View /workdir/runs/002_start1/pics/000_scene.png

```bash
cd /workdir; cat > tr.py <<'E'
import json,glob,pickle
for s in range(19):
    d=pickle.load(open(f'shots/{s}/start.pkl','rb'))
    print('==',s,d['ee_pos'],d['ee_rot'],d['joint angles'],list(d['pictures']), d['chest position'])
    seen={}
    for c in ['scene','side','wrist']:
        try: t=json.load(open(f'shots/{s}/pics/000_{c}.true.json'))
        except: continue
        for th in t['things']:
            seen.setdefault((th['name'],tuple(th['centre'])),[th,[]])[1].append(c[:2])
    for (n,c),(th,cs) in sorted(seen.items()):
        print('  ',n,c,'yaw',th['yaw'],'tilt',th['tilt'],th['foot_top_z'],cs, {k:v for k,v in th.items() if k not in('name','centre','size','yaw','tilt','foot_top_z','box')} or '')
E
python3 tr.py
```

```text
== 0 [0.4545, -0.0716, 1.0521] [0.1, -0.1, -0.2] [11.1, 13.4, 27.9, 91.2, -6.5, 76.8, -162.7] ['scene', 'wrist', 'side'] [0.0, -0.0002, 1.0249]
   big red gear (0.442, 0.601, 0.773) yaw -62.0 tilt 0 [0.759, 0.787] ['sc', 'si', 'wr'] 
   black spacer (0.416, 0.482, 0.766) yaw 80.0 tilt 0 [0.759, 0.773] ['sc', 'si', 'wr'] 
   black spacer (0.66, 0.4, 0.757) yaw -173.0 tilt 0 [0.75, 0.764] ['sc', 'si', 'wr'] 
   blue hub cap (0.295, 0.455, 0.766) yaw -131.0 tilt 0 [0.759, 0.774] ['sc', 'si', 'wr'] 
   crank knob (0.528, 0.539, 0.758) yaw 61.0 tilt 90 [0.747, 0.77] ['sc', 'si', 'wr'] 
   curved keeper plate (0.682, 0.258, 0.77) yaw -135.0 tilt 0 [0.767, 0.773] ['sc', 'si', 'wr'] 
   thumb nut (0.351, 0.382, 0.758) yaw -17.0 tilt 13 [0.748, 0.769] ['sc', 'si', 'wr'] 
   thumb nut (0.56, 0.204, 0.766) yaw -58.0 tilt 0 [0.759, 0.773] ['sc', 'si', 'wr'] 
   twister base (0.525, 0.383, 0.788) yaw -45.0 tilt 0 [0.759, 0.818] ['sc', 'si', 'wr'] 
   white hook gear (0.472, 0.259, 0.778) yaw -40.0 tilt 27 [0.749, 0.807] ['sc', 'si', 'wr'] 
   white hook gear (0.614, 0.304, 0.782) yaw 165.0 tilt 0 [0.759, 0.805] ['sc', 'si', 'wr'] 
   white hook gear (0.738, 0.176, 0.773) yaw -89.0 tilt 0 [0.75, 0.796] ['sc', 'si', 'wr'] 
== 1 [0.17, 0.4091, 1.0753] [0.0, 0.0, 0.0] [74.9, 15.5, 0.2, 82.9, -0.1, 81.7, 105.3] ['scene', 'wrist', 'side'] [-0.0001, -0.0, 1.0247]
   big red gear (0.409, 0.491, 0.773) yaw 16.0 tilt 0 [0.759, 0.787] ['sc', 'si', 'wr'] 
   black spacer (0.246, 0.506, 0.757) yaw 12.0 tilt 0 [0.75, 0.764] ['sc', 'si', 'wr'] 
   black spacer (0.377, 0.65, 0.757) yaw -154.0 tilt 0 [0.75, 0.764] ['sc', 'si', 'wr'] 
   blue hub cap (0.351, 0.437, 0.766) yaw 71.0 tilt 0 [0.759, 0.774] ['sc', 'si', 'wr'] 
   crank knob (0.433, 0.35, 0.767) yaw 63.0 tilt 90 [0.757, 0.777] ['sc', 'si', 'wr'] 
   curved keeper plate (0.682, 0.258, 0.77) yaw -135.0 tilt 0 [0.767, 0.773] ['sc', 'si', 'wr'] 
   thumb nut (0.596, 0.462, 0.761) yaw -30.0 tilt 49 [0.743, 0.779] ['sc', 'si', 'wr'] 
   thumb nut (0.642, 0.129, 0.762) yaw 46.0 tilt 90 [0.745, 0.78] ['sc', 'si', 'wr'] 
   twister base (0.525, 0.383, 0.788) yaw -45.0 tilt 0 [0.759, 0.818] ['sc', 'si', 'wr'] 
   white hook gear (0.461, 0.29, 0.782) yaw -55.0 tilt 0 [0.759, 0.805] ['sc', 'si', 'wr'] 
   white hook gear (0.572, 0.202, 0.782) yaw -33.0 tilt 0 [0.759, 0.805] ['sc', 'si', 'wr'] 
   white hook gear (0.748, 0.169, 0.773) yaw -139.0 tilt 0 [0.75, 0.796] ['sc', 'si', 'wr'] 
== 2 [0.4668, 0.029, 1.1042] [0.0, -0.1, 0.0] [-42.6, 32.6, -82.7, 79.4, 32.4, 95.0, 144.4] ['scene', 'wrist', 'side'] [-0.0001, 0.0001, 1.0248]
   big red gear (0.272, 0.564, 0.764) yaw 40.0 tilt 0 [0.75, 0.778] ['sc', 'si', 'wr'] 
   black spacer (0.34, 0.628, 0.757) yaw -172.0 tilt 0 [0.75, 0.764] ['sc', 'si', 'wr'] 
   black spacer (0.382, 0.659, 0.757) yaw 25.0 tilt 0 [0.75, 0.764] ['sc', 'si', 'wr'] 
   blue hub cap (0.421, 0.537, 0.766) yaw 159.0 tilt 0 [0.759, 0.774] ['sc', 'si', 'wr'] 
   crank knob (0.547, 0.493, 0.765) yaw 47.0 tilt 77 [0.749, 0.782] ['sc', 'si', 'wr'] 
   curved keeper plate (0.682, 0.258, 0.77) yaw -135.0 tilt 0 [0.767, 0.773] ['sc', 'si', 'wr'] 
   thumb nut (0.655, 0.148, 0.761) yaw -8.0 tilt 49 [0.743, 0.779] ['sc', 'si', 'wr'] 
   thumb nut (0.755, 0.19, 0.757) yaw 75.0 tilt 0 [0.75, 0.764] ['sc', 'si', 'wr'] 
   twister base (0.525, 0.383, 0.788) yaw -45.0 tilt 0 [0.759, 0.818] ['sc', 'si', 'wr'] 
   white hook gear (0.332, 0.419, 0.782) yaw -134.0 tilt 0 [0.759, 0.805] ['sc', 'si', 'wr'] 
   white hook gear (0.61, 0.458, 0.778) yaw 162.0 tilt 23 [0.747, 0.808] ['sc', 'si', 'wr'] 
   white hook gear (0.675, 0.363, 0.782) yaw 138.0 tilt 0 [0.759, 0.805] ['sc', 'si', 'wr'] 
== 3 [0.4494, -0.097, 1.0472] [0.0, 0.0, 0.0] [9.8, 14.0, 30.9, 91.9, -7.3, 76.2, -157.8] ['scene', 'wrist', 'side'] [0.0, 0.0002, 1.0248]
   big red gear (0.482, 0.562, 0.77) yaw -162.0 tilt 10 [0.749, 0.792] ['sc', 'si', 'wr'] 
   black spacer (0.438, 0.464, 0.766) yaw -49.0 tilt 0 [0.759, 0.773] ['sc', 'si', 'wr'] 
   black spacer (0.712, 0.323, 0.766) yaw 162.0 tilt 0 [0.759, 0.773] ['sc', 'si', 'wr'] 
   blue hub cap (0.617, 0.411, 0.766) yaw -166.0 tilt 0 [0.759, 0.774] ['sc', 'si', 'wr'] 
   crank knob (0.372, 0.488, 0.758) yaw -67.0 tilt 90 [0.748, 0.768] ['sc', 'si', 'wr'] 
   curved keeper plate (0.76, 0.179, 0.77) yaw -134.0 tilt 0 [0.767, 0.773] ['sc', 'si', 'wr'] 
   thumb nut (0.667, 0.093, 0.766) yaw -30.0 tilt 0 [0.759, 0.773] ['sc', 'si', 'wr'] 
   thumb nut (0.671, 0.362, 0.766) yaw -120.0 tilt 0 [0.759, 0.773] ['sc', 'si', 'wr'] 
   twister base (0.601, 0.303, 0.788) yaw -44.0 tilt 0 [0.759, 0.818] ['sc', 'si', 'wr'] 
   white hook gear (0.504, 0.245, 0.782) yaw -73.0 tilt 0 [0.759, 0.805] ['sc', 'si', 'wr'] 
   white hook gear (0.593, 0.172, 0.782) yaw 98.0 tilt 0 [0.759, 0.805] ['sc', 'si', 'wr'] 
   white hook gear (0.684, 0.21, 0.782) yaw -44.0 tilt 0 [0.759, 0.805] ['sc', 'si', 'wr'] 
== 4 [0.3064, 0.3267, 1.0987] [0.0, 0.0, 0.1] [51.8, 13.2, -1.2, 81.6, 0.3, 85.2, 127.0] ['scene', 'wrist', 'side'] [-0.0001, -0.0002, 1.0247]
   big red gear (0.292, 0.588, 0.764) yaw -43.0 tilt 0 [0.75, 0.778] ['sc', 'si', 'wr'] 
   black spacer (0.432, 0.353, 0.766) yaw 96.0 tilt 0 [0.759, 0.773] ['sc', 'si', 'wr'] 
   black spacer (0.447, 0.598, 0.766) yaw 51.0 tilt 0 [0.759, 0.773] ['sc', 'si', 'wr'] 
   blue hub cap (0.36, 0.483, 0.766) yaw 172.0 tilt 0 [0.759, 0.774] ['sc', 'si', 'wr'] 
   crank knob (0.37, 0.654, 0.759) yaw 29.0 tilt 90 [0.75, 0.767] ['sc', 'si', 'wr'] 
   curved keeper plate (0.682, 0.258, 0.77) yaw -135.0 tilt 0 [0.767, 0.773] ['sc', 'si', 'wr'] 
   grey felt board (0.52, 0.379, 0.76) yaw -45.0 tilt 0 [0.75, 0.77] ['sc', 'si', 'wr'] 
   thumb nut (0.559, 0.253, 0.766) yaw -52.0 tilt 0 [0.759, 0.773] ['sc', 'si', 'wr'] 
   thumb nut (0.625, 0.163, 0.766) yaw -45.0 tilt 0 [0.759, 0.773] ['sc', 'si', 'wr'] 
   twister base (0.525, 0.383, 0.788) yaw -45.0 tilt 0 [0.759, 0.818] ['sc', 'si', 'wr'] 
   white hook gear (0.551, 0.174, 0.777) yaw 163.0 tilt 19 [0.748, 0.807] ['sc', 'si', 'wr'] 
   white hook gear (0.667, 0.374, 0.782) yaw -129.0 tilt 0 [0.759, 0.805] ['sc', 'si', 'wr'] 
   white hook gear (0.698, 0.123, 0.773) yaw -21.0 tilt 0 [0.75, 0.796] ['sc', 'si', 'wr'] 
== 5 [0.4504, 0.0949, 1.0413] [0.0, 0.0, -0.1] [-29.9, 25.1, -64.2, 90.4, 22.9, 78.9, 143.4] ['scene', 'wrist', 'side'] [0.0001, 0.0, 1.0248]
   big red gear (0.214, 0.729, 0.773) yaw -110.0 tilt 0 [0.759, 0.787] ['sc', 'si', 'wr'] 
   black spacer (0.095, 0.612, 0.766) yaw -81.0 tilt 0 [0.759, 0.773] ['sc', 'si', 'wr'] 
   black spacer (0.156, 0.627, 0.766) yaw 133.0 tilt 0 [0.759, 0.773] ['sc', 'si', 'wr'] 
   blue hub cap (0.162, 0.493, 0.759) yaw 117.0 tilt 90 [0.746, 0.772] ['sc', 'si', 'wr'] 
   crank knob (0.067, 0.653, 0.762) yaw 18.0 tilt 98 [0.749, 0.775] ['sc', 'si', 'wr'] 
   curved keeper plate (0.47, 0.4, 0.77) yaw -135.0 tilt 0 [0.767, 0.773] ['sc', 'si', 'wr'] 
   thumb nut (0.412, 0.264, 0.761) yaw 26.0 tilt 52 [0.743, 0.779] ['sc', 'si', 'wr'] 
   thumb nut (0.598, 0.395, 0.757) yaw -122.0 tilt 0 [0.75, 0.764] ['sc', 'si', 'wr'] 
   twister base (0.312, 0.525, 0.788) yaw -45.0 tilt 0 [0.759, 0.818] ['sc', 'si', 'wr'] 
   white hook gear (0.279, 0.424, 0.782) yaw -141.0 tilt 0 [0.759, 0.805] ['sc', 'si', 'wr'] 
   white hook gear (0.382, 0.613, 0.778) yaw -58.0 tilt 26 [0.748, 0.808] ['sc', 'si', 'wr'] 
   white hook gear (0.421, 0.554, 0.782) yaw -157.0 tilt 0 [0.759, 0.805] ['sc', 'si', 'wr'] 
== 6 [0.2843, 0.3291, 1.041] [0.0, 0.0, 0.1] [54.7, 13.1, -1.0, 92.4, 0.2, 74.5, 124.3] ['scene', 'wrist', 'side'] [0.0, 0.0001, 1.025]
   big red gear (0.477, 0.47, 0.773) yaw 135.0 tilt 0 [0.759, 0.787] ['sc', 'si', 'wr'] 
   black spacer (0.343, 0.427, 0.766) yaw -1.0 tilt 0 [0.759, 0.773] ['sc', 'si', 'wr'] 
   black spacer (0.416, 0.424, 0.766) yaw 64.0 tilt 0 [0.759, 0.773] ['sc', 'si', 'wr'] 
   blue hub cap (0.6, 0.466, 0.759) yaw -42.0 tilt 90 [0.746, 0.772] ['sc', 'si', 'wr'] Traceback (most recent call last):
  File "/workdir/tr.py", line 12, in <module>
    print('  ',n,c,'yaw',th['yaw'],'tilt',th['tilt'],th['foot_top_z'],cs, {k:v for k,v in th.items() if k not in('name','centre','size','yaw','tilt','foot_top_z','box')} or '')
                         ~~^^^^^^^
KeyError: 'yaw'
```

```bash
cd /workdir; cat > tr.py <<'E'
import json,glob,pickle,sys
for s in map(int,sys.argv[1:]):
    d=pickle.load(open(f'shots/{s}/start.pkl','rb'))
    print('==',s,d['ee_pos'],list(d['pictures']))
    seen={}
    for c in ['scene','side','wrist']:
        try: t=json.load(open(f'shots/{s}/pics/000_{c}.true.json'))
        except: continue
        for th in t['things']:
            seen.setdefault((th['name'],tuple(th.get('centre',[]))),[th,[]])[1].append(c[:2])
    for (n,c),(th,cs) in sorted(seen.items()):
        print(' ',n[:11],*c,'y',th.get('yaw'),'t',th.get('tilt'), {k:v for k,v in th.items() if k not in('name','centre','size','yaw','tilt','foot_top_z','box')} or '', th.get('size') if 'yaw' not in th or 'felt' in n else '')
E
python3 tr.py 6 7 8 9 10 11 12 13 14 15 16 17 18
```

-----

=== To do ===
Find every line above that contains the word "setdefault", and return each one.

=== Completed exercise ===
            seen.setdefault((th['name'],tuple(th['centre'])),[th,[]])[1].append(c[:2])
            seen.setdefault((th['name'],tuple(th.get('centre',[]))),[th,[]])[1].append(c[:2])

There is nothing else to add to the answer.